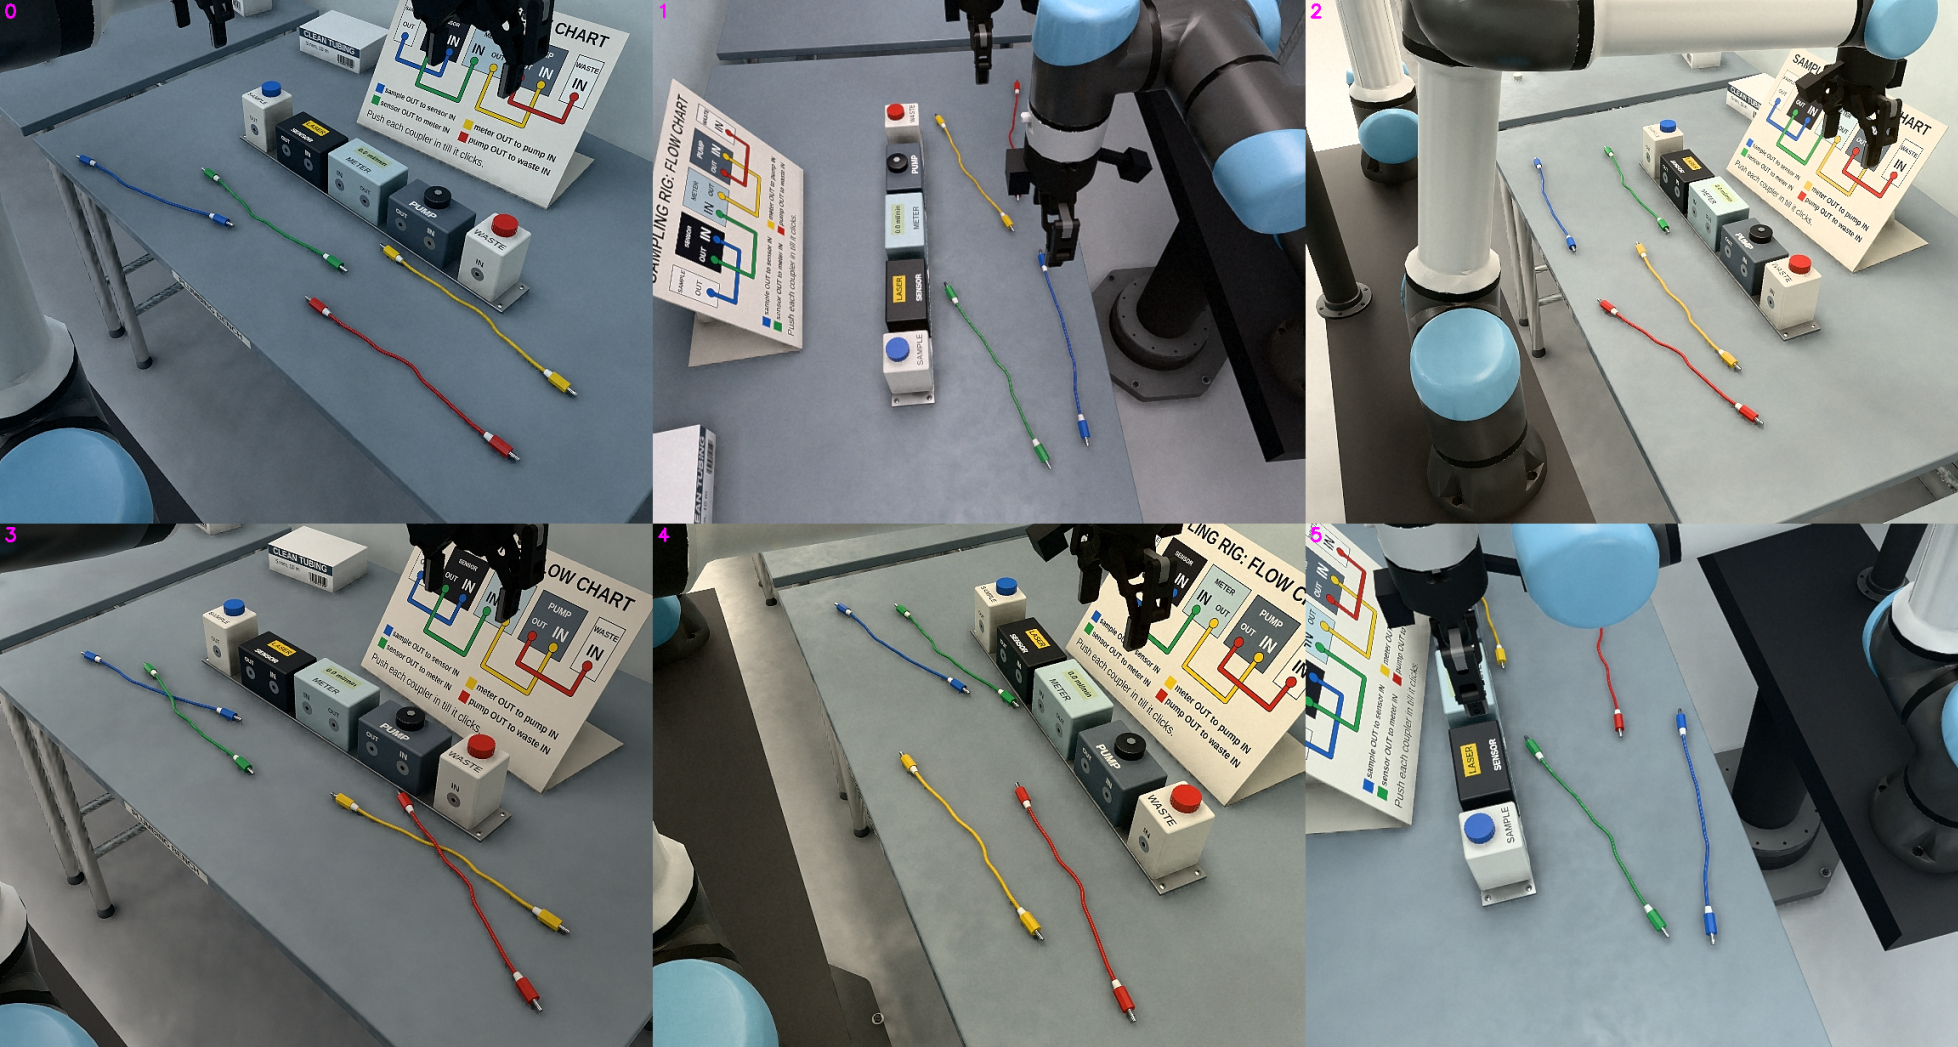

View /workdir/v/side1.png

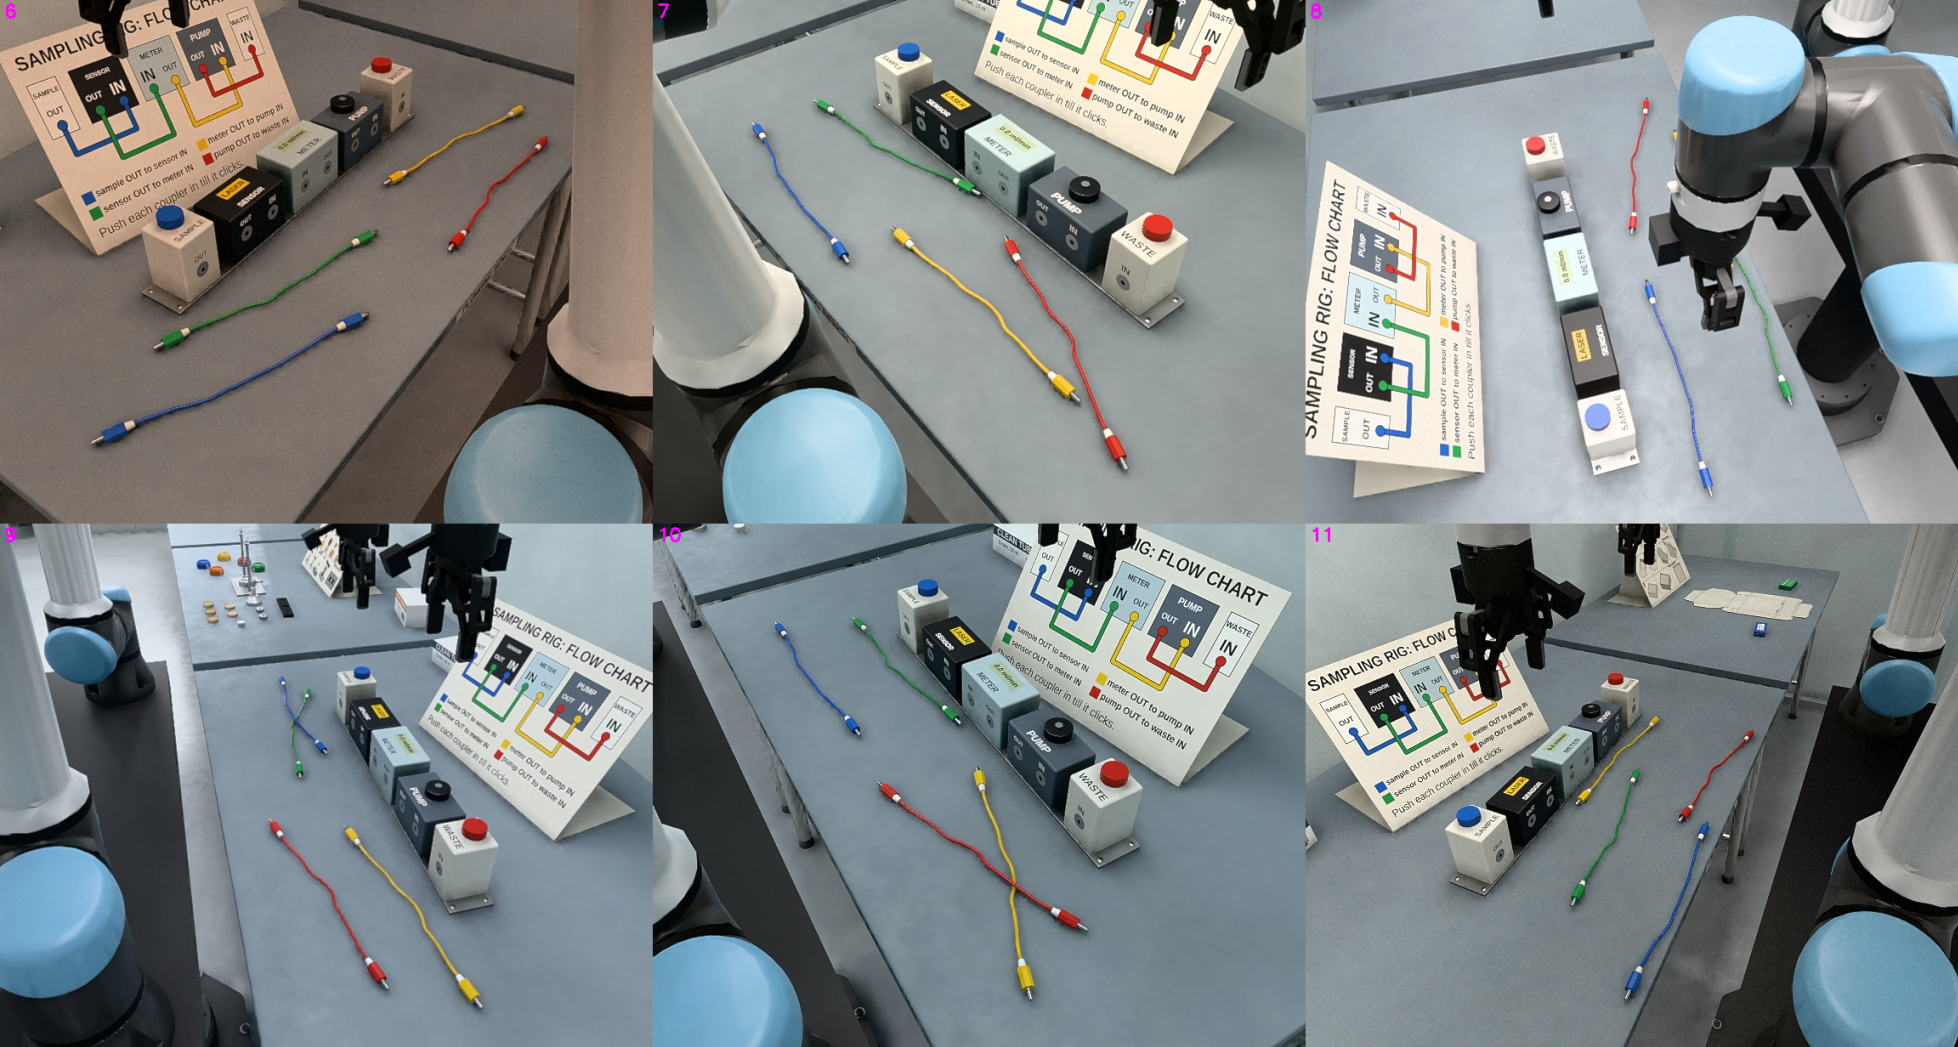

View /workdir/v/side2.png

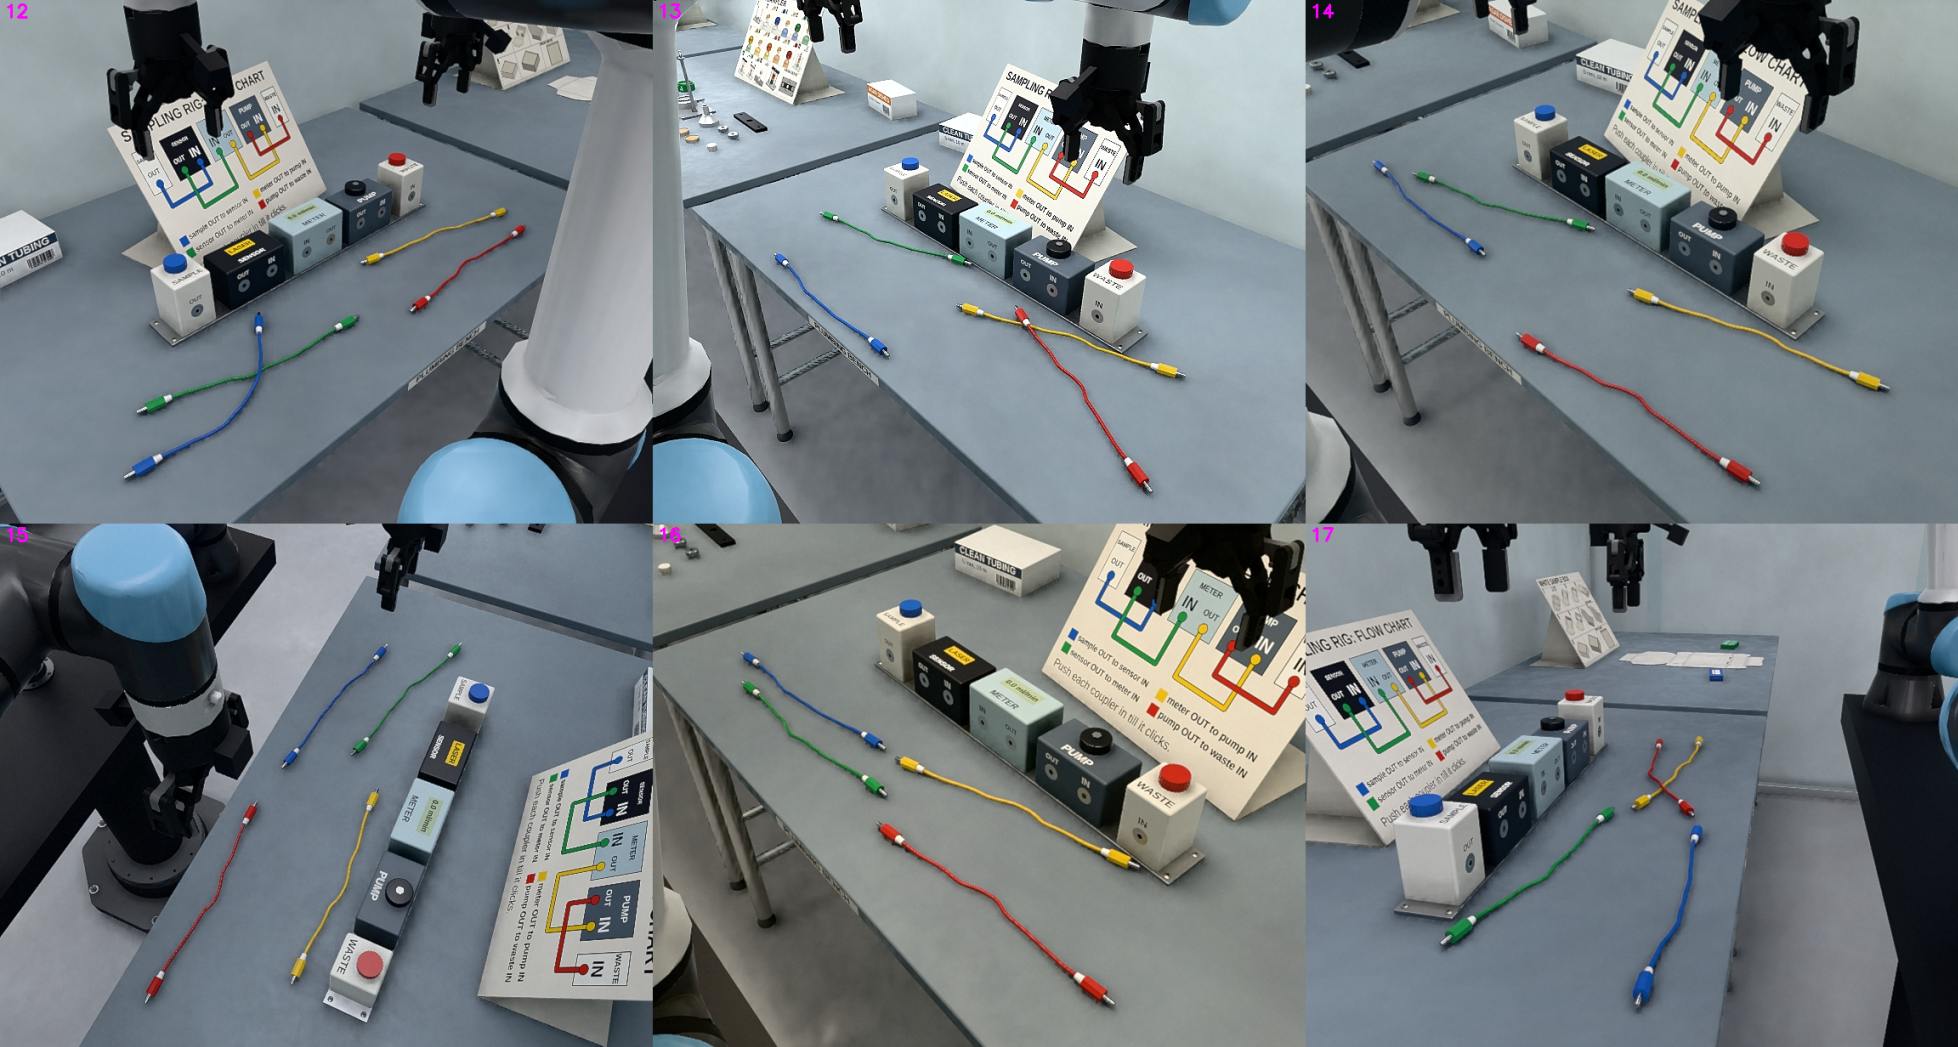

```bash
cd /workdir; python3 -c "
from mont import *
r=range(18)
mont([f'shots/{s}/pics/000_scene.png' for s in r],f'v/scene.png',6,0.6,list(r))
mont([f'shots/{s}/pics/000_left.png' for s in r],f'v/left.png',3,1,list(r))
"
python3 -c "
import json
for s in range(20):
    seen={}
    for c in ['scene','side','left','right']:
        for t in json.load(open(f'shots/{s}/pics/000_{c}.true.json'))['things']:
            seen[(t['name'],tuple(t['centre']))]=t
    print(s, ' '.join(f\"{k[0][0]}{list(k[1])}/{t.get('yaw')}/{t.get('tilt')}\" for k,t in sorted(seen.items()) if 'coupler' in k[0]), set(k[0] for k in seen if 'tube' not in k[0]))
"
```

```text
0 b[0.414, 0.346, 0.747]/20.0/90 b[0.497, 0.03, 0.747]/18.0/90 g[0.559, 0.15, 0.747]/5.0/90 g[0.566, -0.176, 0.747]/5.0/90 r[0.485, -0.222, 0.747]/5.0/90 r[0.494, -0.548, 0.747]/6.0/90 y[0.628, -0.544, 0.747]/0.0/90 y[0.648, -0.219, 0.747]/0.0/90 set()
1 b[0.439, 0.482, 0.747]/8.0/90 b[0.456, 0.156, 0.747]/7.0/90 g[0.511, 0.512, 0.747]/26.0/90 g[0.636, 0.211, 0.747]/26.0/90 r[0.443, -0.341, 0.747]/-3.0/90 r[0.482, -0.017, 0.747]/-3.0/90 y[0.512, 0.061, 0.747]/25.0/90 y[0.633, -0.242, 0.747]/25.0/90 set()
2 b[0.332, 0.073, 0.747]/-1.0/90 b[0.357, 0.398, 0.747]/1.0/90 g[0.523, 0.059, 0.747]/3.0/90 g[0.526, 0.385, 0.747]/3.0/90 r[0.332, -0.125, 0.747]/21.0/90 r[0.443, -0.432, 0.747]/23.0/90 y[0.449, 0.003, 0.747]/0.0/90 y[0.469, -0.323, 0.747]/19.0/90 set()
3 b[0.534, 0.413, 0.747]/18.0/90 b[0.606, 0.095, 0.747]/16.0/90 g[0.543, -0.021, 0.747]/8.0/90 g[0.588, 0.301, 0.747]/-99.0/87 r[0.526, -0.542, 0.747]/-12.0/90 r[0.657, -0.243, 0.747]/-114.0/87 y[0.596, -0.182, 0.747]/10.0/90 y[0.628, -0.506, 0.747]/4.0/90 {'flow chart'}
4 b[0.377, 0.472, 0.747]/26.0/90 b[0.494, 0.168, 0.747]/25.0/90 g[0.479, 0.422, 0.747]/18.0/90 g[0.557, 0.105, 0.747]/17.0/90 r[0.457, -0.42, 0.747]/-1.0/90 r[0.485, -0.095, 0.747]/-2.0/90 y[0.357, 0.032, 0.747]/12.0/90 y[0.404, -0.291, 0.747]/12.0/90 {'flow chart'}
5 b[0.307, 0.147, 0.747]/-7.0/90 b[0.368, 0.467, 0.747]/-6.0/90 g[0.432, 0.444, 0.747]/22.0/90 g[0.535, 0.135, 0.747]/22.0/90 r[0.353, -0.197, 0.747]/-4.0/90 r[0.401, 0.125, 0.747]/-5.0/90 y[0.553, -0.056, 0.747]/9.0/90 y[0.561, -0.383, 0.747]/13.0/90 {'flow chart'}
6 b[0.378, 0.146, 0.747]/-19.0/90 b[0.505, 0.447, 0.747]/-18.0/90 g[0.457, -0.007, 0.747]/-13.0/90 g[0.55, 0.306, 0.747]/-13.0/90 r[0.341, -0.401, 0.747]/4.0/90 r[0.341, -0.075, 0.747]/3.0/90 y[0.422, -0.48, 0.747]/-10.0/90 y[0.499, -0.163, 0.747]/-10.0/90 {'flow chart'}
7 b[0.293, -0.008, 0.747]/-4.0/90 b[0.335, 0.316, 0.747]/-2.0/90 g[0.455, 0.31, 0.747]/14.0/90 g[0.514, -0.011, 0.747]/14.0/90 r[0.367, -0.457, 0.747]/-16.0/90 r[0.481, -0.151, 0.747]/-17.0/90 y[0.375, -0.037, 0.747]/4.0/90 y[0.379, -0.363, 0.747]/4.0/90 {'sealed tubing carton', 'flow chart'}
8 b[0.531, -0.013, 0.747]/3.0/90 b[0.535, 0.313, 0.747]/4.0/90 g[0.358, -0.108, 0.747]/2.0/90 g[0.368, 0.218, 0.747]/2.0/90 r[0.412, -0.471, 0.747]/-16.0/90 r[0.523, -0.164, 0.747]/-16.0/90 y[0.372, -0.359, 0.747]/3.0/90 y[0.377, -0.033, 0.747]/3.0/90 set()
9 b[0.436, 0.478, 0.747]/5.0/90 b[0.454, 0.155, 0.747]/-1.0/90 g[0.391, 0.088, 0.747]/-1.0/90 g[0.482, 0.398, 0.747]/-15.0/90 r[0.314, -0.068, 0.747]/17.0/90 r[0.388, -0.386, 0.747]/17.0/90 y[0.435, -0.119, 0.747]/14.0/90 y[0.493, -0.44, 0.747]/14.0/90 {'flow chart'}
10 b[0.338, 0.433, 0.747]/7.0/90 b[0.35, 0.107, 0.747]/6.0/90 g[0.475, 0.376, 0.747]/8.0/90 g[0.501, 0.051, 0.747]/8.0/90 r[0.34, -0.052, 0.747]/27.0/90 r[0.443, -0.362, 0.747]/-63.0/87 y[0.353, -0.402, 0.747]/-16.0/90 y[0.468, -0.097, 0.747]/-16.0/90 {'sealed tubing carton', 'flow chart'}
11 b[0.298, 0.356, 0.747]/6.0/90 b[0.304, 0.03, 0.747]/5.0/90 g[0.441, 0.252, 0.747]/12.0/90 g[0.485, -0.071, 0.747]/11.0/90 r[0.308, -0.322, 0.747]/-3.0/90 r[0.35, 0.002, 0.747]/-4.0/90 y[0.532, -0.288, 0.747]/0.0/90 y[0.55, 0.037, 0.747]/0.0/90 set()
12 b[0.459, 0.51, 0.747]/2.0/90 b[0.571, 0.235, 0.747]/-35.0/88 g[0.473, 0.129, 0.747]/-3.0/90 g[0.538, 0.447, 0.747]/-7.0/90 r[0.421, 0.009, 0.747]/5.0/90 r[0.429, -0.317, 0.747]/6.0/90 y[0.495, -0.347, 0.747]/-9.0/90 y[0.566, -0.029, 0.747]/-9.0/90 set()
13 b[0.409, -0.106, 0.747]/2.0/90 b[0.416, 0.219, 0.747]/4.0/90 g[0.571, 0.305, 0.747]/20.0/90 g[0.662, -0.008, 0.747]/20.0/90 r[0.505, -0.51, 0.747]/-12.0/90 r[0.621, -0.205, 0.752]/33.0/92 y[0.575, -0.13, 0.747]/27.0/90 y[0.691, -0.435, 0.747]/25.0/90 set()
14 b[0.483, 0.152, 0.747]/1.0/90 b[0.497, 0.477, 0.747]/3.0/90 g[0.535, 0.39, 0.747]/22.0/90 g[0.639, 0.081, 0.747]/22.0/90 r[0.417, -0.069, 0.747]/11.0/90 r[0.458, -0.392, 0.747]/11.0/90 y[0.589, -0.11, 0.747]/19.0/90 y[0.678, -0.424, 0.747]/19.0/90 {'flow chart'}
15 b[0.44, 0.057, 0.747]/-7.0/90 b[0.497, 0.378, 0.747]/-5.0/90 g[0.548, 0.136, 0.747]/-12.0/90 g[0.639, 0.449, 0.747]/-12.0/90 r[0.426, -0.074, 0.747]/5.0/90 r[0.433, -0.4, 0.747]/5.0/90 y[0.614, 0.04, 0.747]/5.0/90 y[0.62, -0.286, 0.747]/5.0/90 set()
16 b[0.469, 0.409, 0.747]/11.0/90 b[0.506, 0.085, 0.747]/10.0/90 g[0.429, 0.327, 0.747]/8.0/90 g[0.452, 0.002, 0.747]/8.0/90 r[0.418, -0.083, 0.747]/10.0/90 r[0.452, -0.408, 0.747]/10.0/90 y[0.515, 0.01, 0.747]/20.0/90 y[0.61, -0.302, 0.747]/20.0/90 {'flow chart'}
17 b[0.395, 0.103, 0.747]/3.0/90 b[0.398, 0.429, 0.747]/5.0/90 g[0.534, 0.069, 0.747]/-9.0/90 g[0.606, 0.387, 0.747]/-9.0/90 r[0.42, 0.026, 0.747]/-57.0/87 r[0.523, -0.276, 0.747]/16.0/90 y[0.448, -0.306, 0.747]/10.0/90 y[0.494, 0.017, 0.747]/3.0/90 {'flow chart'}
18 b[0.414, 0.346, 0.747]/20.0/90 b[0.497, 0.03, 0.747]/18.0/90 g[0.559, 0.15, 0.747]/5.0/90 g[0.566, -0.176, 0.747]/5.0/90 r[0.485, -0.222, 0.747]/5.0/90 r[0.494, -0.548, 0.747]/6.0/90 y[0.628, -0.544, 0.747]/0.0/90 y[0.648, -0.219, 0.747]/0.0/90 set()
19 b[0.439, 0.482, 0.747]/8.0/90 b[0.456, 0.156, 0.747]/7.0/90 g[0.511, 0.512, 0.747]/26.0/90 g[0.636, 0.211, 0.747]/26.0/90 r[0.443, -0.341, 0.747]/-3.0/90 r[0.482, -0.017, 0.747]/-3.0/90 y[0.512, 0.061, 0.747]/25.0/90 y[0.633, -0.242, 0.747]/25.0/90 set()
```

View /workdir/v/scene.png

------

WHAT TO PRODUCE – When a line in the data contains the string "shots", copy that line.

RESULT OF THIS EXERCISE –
mont([f'shots/{s}/pics/000_scene.png' for s in r],f'v/scene.png',6,0.6,list(r))
mont([f'shots/{s}/pics/000_left.png' for s in r],f'v/left.png',3,1,list(r))
        for t in json.load(open(f'shots/{s}/pics/000_{c}.true.json'))['things']:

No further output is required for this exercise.